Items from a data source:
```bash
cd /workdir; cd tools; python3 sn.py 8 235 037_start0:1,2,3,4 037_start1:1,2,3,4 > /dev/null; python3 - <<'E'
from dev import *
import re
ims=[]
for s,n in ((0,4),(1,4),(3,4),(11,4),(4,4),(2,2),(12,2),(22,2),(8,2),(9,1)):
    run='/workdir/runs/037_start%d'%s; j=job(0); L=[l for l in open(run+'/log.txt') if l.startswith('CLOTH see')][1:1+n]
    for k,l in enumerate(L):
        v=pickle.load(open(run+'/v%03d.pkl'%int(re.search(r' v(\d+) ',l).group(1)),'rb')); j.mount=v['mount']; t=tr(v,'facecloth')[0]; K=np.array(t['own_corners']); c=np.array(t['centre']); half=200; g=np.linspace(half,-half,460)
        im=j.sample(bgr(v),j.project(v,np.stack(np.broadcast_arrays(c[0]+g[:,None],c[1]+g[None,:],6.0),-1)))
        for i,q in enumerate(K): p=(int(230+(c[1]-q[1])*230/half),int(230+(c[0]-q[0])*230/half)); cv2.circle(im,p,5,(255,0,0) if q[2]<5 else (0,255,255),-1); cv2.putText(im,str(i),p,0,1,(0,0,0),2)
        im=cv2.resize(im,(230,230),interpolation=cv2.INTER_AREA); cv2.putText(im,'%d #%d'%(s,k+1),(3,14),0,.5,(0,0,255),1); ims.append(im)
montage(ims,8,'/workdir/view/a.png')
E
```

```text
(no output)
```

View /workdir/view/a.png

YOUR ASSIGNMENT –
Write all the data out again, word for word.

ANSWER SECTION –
```bash
cd /workdir; cd tools; python3 sn.py 8 235 037_start0:1,2,3,4 037_start1:1,2,3,4 > /dev/null; python3 - <<'E'
from dev import *
import re
ims=[]
for s,n in ((0,4),(1,4),(3,4),(11,4),(4,4),(2,2),(12,2),(22,2),(8,2),(9,1)):
    run='/workdir/runs/037_start%d'%s; j=job(0); L=[l for l in open(run+'/log.txt') if l.startswith('CLOTH see')][1:1+n]
    for k,l in enumerate(L):
        v=pickle.load(open(run+'/v%03d.pkl'%int(re.search(r' v(\d+) ',l).group(1)),'rb')); j.mount=v['mount']; t=tr(v,'facecloth')[0]; K=np.array(t['own_corners']); c=np.array(t['centre']); half=200; g=np.linspace(half,-half,460)
        im=j.sample(bgr(v),j.project(v,np.stack(np.broadcast_arrays(c[0]+g[:,None],c[1]+g[None,:],6.0),-1)))
        for i,q in enumerate(K): p=(int(230+(c[1]-q[1])*230/half),int(230+(c[0]-q[0])*230/half)); cv2.circle(im,p,5,(255,0,0) if q[2]<5 else (0,255,255),-1); cv2.putText(im,str(i),p,0,1,(0,0,0),2)
        im=cv2.resize(im,(230,230),interpolation=cv2.INTER_AREA); cv2.putText(im,'%d #%d'%(s,k+1),(3,14),0,.5,(0,0,255),1); ims.append(im)
montage(ims,8,'/workdir/view/a.png')
E
```

```text
(no output)
```

View /workdir/view/a.png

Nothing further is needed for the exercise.